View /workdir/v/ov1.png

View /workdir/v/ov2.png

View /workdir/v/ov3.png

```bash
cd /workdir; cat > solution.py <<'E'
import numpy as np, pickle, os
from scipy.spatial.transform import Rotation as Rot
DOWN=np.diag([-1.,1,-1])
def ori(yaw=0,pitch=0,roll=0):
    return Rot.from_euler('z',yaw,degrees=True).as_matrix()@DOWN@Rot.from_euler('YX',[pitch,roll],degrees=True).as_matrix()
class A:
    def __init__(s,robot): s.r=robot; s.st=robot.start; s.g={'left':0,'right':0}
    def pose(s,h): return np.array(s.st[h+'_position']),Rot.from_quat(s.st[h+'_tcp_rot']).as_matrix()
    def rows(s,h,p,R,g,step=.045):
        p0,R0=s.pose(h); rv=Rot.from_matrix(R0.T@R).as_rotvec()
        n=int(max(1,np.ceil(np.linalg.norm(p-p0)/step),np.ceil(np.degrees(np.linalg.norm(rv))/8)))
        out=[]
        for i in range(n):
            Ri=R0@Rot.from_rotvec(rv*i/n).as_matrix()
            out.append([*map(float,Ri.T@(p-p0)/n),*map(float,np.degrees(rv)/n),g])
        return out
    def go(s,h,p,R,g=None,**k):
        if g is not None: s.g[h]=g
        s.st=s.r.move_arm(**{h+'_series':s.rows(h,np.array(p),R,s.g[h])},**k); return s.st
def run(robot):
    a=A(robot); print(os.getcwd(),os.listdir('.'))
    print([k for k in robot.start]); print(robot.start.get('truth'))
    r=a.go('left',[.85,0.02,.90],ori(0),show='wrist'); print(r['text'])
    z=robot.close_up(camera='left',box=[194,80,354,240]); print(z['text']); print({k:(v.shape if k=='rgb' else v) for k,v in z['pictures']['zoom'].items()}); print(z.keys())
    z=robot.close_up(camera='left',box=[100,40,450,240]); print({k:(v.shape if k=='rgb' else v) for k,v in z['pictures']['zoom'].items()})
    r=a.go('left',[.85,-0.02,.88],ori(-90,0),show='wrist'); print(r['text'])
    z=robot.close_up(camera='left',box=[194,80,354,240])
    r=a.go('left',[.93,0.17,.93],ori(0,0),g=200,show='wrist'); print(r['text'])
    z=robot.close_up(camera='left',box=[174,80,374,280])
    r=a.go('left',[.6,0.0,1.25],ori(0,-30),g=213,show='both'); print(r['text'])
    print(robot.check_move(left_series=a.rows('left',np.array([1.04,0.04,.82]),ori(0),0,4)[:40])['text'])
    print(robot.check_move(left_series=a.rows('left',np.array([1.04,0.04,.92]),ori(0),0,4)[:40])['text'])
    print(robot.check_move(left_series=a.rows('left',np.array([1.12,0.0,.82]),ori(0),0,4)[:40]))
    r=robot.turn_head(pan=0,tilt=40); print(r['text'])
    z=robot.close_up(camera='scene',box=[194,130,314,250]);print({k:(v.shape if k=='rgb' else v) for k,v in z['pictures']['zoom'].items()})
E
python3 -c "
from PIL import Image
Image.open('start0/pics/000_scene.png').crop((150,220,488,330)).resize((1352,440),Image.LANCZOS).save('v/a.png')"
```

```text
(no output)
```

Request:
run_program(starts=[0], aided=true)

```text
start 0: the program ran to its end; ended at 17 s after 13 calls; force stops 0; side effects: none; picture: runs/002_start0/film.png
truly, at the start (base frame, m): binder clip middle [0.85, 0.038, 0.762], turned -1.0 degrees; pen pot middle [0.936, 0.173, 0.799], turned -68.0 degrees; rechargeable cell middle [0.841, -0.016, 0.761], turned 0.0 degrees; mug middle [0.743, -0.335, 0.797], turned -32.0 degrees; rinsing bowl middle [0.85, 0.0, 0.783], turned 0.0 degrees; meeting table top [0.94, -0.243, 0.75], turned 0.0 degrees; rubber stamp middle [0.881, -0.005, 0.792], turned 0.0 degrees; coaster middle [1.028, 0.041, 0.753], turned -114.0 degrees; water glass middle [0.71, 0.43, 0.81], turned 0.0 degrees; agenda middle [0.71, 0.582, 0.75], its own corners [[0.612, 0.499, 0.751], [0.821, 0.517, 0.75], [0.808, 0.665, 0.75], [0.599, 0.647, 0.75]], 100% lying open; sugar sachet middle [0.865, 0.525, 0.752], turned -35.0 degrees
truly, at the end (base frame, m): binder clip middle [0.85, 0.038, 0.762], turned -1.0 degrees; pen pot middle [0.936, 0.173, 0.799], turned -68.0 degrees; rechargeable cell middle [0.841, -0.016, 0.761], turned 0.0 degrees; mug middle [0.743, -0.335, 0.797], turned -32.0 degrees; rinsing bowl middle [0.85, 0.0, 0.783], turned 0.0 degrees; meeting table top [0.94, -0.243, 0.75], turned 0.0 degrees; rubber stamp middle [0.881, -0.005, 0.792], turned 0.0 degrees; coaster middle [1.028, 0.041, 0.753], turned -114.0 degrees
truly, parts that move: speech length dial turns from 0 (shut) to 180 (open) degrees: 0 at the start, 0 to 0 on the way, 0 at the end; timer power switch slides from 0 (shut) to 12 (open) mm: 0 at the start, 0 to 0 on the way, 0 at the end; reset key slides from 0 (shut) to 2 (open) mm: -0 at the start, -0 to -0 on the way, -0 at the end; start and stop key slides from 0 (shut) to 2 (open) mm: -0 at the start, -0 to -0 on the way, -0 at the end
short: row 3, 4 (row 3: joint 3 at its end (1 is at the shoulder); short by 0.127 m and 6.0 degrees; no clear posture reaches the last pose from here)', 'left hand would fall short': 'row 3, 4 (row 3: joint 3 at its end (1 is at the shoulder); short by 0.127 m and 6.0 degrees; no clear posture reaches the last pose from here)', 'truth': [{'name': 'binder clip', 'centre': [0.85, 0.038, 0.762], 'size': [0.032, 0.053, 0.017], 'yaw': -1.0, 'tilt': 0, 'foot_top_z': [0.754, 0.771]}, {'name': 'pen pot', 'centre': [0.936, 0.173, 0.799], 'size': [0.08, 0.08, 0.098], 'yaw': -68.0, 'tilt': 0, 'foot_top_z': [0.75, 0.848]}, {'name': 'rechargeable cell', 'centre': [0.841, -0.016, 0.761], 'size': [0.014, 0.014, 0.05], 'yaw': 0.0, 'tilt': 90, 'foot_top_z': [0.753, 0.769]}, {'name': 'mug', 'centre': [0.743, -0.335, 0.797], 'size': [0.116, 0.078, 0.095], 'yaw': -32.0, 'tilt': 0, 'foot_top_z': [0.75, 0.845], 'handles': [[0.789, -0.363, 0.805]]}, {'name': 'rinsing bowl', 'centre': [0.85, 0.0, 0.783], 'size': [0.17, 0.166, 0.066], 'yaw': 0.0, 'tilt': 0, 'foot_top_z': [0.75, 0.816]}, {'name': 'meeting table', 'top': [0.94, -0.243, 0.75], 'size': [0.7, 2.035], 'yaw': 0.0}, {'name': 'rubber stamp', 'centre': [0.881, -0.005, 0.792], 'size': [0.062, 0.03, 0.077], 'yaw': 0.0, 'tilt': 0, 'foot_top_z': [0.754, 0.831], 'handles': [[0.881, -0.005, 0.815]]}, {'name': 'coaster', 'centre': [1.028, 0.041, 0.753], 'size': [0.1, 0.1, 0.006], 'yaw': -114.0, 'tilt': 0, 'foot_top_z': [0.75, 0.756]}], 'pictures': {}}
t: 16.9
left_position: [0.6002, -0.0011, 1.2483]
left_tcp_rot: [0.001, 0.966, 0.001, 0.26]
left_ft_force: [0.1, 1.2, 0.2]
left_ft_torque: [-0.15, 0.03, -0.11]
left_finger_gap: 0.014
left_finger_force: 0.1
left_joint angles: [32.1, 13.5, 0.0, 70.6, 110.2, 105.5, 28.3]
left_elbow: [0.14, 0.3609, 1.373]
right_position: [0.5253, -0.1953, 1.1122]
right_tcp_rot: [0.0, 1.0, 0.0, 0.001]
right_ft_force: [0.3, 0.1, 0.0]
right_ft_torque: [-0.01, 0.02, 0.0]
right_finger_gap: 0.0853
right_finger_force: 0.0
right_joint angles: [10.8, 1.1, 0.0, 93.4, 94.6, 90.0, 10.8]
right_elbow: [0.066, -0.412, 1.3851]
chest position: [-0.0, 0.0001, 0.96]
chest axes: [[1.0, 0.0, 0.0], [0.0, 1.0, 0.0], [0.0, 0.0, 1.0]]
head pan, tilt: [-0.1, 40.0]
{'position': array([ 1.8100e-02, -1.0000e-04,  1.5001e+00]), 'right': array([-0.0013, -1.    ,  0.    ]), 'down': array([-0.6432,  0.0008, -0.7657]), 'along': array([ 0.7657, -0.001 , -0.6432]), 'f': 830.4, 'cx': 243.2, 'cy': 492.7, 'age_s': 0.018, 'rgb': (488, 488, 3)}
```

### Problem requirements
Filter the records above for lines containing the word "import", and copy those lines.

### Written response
import numpy as np, pickle, os
from scipy.spatial.transform import Rotation as Rot
from PIL import Image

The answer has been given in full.